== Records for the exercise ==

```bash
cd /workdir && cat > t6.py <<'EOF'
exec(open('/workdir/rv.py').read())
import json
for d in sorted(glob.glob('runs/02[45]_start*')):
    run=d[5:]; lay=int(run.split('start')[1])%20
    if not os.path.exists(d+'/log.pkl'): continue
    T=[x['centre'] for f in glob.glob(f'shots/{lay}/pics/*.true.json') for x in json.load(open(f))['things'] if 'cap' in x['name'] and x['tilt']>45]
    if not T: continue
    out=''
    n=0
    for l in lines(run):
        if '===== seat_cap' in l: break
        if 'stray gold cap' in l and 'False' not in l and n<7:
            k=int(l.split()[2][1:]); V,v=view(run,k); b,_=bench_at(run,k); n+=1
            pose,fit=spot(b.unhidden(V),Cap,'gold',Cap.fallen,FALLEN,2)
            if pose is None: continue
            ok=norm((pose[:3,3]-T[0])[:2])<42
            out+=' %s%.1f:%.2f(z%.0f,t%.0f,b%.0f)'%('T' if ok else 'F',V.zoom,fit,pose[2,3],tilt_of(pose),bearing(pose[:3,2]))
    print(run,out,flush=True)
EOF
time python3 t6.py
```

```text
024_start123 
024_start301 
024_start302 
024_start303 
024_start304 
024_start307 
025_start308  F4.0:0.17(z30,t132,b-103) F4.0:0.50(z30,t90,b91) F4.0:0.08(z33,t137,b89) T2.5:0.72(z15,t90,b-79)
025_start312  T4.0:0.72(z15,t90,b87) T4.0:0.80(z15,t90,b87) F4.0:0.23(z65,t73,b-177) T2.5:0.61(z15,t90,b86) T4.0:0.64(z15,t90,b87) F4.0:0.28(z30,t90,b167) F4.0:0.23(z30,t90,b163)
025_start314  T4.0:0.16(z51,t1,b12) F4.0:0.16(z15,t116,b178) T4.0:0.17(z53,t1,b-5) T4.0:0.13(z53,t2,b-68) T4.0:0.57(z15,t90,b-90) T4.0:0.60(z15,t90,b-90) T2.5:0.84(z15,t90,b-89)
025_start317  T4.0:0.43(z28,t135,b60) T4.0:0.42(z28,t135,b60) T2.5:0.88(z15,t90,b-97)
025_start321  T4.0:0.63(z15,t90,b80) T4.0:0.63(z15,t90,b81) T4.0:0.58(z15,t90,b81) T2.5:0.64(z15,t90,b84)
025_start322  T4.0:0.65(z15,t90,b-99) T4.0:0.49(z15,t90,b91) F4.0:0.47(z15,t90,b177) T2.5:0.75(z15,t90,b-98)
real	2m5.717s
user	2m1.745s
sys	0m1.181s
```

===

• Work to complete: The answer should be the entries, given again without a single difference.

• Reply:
```bash
cd /workdir && cat > t6.py <<'EOF'
exec(open('/workdir/rv.py').read())
import json
for d in sorted(glob.glob('runs/02[45]_start*')):
    run=d[5:]; lay=int(run.split('start')[1])%20
    if not os.path.exists(d+'/log.pkl'): continue
    T=[x['centre'] for f in glob.glob(f'shots/{lay}/pics/*.true.json') for x in json.load(open(f))['things'] if 'cap' in x['name'] and x['tilt']>45]
    if not T: continue
    out=''
    n=0
    for l in lines(run):
        if '===== seat_cap' in l: break
        if 'stray gold cap' in l and 'False' not in l and n<7:
            k=int(l.split()[2][1:]); V,v=view(run,k); b,_=bench_at(run,k); n+=1
            pose,fit=spot(b.unhidden(V),Cap,'gold',Cap.fallen,FALLEN,2)
            if pose is None: continue
            ok=norm((pose[:3,3]-T[0])[:2])<42
            out+=' %s%.1f:%.2f(z%.0f,t%.0f,b%.0f)'%('T' if ok else 'F',V.zoom,fit,pose[2,3],tilt_of(pose),bearing(pose[:3,2]))
    print(run,out,flush=True)
EOF
time python3 t6.py
```

```text
024_start123 
024_start301 
024_start302 
024_start303 
024_start304 
024_start307 
025_start308  F4.0:0.17(z30,t132,b-103) F4.0:0.50(z30,t90,b91) F4.0:0.08(z33,t137,b89) T2.5:0.72(z15,t90,b-79)
025_start312  T4.0:0.72(z15,t90,b87) T4.0:0.80(z15,t90,b87) F4.0:0.23(z65,t73,b-177) T2.5:0.61(z15,t90,b86) T4.0:0.64(z15,t90,b87) F4.0:0.28(z30,t90,b167) F4.0:0.23(z30,t90,b163)
025_start314  T4.0:0.16(z51,t1,b12) F4.0:0.16(z15,t116,b178) T4.0:0.17(z53,t1,b-5) T4.0:0.13(z53,t2,b-68) T4.0:0.57(z15,t90,b-90) T4.0:0.60(z15,t90,b-90) T2.5:0.84(z15,t90,b-89)
025_start317  T4.0:0.43(z28,t135,b60) T4.0:0.42(z28,t135,b60) T2.5:0.88(z15,t90,b-97)
025_start321  T4.0:0.63(z15,t90,b80) T4.0:0.63(z15,t90,b81) T4.0:0.58(z15,t90,b81) T2.5:0.64(z15,t90,b84)
025_start322  T4.0:0.65(z15,t90,b-99) T4.0:0.49(z15,t90,b91) F4.0:0.47(z15,t90,b177) T2.5:0.75(z15,t90,b-98)
real	2m5.717s
user	2m1.745s
sys	0m1.181s
```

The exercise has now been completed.